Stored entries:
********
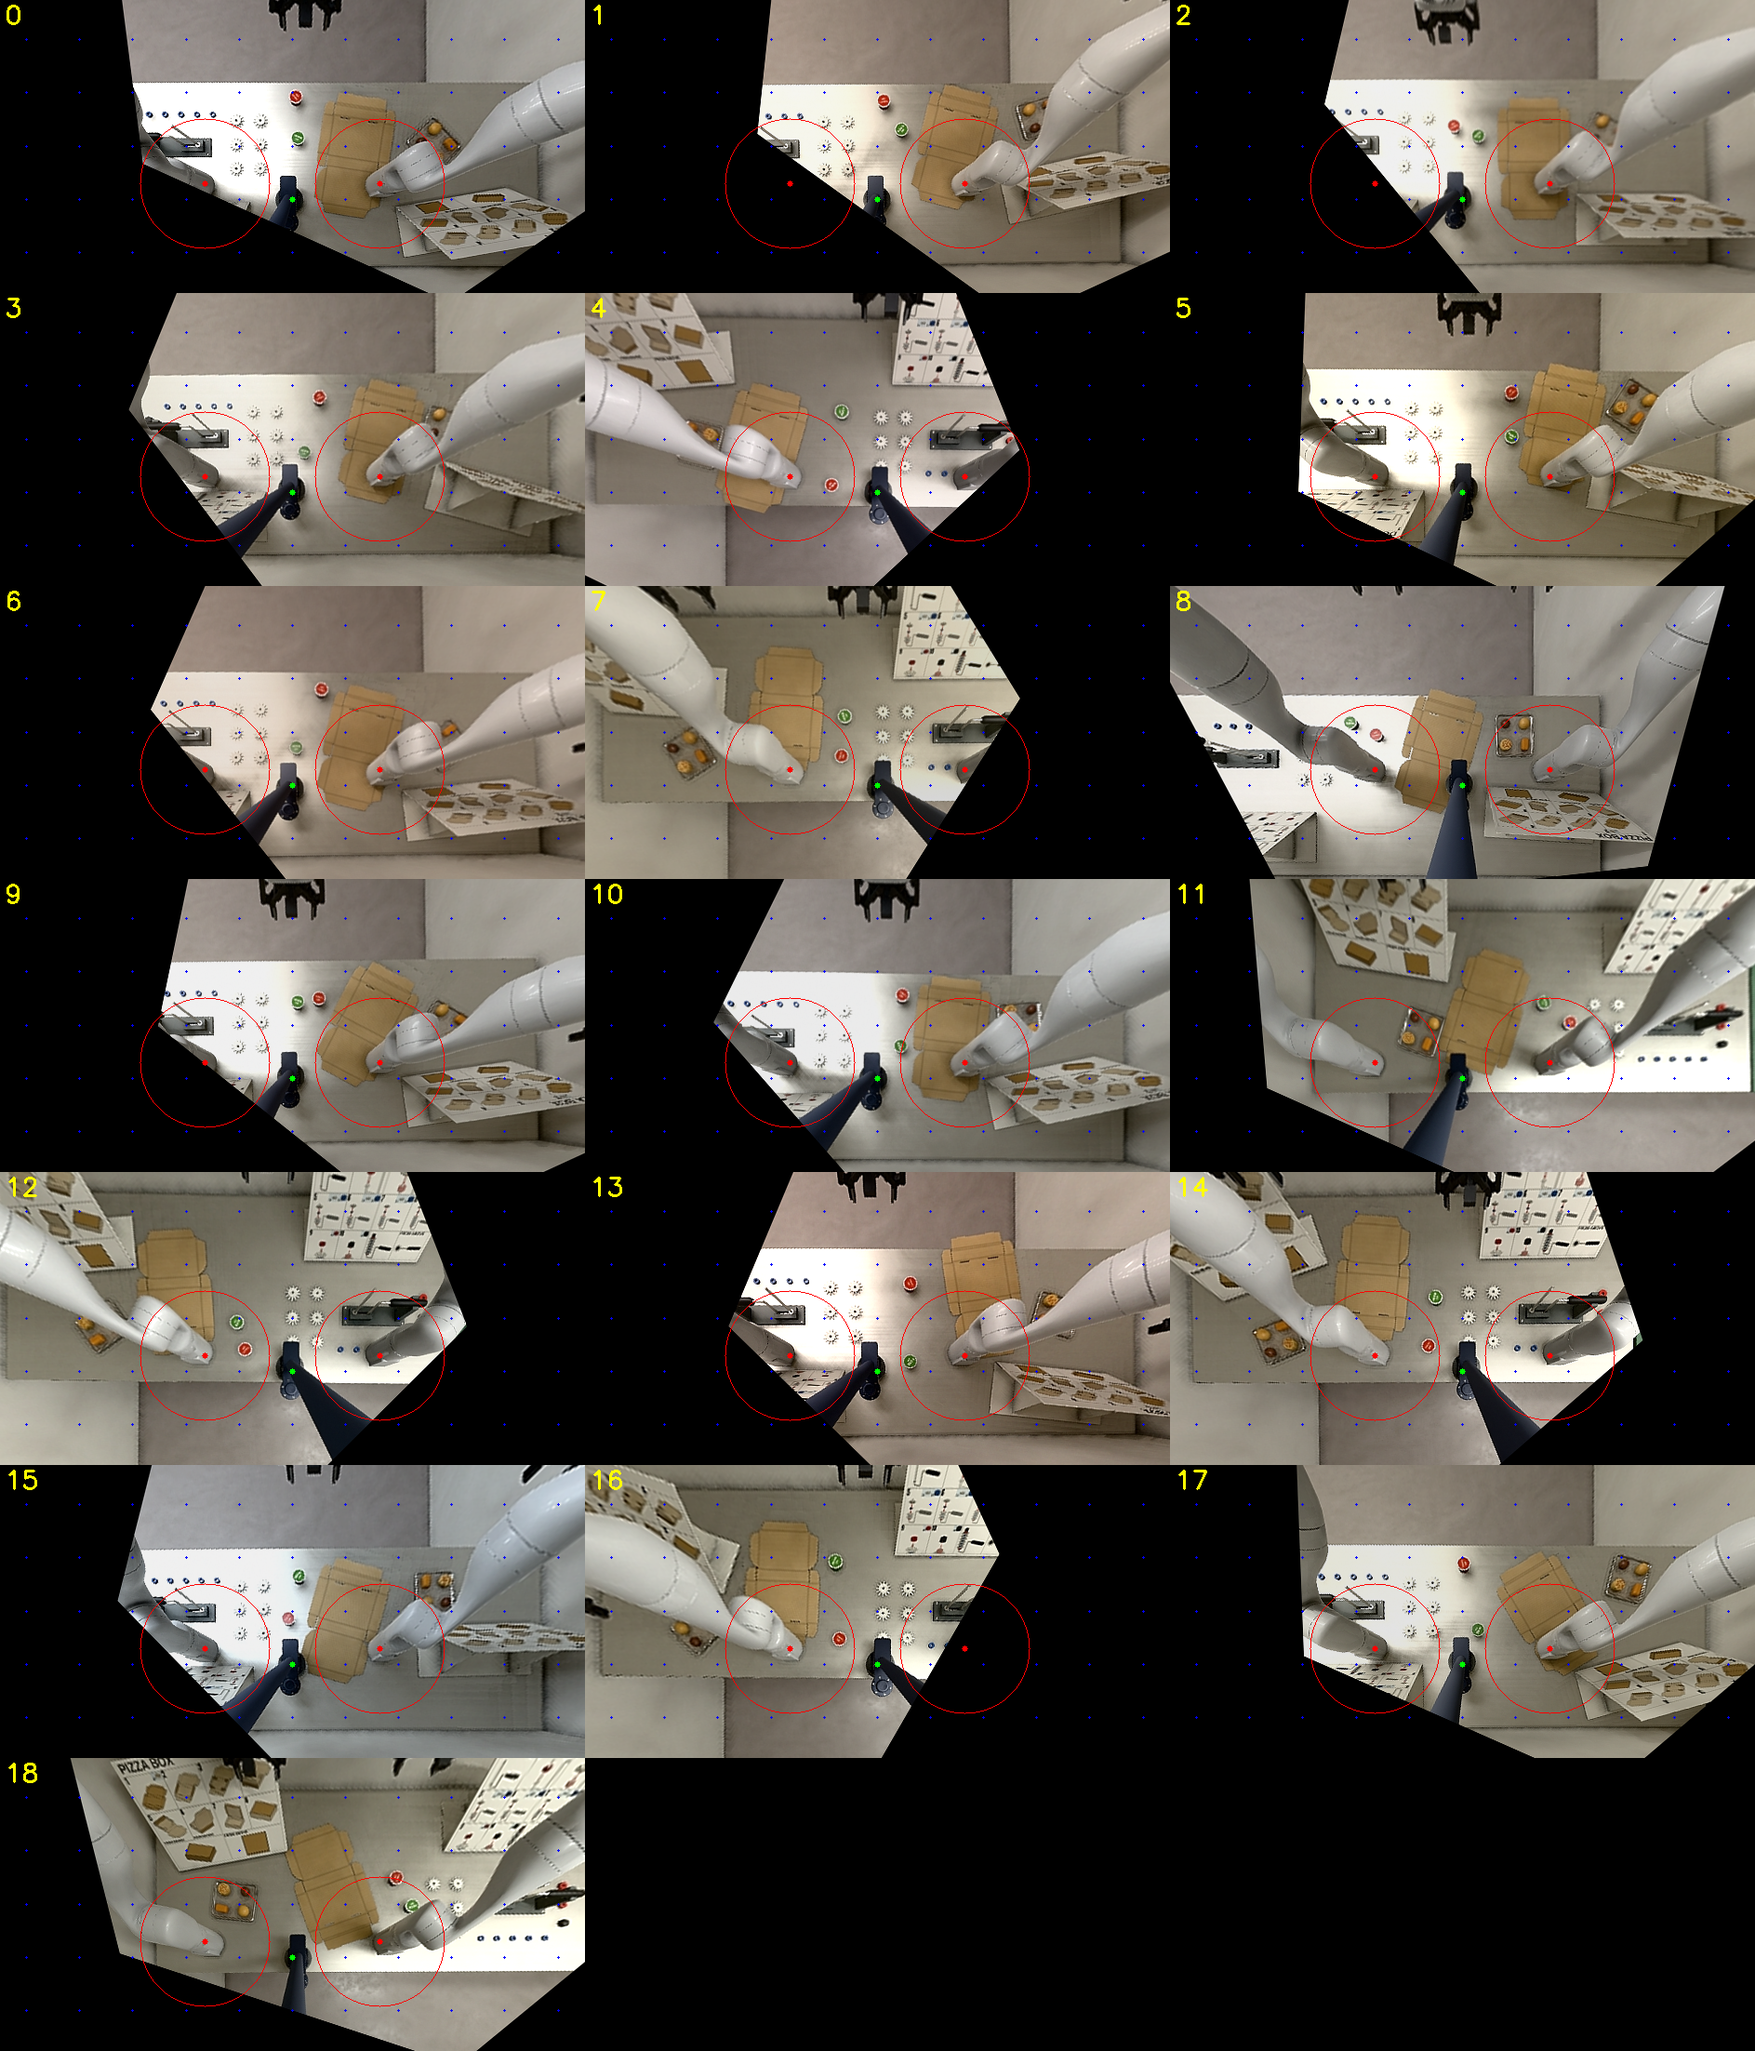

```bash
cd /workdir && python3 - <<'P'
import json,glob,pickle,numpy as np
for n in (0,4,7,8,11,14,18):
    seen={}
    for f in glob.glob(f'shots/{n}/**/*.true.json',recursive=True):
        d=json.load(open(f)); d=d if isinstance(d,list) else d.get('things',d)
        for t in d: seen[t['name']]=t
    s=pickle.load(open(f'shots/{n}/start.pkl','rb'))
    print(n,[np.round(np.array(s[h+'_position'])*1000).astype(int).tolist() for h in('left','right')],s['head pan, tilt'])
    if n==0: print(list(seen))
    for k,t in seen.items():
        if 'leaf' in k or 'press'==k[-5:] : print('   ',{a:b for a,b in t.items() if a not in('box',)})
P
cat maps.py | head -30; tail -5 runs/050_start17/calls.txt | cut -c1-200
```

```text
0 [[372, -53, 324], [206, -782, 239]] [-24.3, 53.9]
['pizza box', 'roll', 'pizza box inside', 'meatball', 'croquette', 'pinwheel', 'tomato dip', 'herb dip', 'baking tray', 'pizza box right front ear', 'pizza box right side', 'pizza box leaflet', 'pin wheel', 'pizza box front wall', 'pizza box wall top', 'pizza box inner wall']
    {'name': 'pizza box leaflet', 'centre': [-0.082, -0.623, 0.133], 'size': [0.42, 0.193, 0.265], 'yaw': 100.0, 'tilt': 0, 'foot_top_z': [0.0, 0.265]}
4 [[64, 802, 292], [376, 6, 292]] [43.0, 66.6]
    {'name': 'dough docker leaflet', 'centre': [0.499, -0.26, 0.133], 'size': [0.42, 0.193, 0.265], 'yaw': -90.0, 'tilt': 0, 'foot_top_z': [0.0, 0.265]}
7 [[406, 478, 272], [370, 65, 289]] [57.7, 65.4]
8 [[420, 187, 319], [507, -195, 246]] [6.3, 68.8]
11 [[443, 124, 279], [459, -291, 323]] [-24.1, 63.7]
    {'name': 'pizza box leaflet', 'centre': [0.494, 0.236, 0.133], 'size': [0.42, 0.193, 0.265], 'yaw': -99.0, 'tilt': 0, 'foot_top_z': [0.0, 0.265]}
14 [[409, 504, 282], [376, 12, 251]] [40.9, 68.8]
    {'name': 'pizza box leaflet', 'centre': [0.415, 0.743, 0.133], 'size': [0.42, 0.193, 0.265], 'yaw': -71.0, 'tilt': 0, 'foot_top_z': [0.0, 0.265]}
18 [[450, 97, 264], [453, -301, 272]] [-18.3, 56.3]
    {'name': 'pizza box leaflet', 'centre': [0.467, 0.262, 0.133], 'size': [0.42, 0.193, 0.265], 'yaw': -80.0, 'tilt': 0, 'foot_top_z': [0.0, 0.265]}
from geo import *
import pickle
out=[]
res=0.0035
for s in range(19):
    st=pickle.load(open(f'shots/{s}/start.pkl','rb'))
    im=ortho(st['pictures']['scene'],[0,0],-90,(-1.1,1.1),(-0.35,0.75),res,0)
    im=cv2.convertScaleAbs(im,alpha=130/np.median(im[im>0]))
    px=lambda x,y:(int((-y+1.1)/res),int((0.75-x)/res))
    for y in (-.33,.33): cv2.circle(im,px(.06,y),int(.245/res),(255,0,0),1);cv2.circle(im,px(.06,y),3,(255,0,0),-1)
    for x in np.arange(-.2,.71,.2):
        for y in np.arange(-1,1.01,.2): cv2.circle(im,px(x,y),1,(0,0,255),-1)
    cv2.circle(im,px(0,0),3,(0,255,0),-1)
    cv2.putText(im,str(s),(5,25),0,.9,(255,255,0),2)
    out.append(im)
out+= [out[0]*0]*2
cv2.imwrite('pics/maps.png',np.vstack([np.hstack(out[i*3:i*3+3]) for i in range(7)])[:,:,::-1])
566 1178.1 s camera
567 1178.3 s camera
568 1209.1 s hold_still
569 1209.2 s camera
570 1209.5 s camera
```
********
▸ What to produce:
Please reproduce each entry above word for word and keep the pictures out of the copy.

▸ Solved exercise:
```bash
cd /workdir && python3 - <<'P'
import json,glob,pickle,numpy as np
for n in (0,4,7,8,11,14,18):
    seen={}
    for f in glob.glob(f'shots/{n}/**/*.true.json',recursive=True):
        d=json.load(open(f)); d=d if isinstance(d,list) else d.get('things',d)
        for t in d: seen[t['name']]=t
    s=pickle.load(open(f'shots/{n}/start.pkl','rb'))
    print(n,[np.round(np.array(s[h+'_position'])*1000).astype(int).tolist() for h in('left','right')],s['head pan, tilt'])
    if n==0: print(list(seen))
    for k,t in seen.items():
        if 'leaf' in k or 'press'==k[-5:] : print('   ',{a:b for a,b in t.items() if a not in('box',)})
P
cat maps.py | head -30; tail -5 runs/050_start17/calls.txt | cut -c1-200
```

```text
0 [[372, -53, 324], [206, -782, 239]] [-24.3, 53.9]
['pizza box', 'roll', 'pizza box inside', 'meatball', 'croquette', 'pinwheel', 'tomato dip', 'herb dip', 'baking tray', 'pizza box right front ear', 'pizza box right side', 'pizza box leaflet', 'pin wheel', 'pizza box front wall', 'pizza box wall top', 'pizza box inner wall']
    {'name': 'pizza box leaflet', 'centre': [-0.082, -0.623, 0.133], 'size': [0.42, 0.193, 0.265], 'yaw': 100.0, 'tilt': 0, 'foot_top_z': [0.0, 0.265]}
4 [[64, 802, 292], [376, 6, 292]] [43.0, 66.6]
    {'name': 'dough docker leaflet', 'centre': [0.499, -0.26, 0.133], 'size': [0.42, 0.193, 0.265], 'yaw': -90.0, 'tilt': 0, 'foot_top_z': [0.0, 0.265]}
7 [[406, 478, 272], [370, 65, 289]] [57.7, 65.4]
8 [[420, 187, 319], [507, -195, 246]] [6.3, 68.8]
11 [[443, 124, 279], [459, -291, 323]] [-24.1, 63.7]
    {'name': 'pizza box leaflet', 'centre': [0.494, 0.236, 0.133], 'size': [0.42, 0.193, 0.265], 'yaw': -99.0, 'tilt': 0, 'foot_top_z': [0.0, 0.265]}
14 [[409, 504, 282], [376, 12, 251]] [40.9, 68.8]
    {'name': 'pizza box leaflet', 'centre': [0.415, 0.743, 0.133], 'size': [0.42, 0.193, 0.265], 'yaw': -71.0, 'tilt': 0, 'foot_top_z': [0.0, 0.265]}
18 [[450, 97, 264], [453, -301, 272]] [-18.3, 56.3]
    {'name': 'pizza box leaflet', 'centre': [0.467, 0.262, 0.133], 'size': [0.42, 0.193, 0.265], 'yaw': -80.0, 'tilt': 0, 'foot_top_z': [0.0, 0.265]}
from geo import *
import pickle
out=[]
res=0.0035
for s in range(19):
    st=pickle.load(open(f'shots/{s}/start.pkl','rb'))
    im=ortho(st['pictures']['scene'],[0,0],-90,(-1.1,1.1),(-0.35,0.75),res,0)
    im=cv2.convertScaleAbs(im,alpha=130/np.median(im[im>0]))
    px=lambda x,y:(int((-y+1.1)/res),int((0.75-x)/res))
    for y in (-.33,.33): cv2.circle(im,px(.06,y),int(.245/res),(255,0,0),1);cv2.circle(im,px(.06,y),3,(255,0,0),-1)
    for x in np.arange(-.2,.71,.2):
        for y in np.arange(-1,1.01,.2): cv2.circle(im,px(x,y),1,(0,0,255),-1)
    cv2.circle(im,px(0,0),3,(0,255,0),-1)
    cv2.putText(im,str(s),(5,25),0,.9,(255,255,0),2)
    out.append(im)
out+= [out[0]*0]*2
cv2.imwrite('pics/maps.png',np.vstack([np.hstack(out[i*3:i*3+3]) for i in range(7)])[:,:,::-1])
566 1178.1 s camera
567 1178.3 s camera
568 1209.1 s hold_still
569 1209.2 s camera
570 1209.5 s camera
```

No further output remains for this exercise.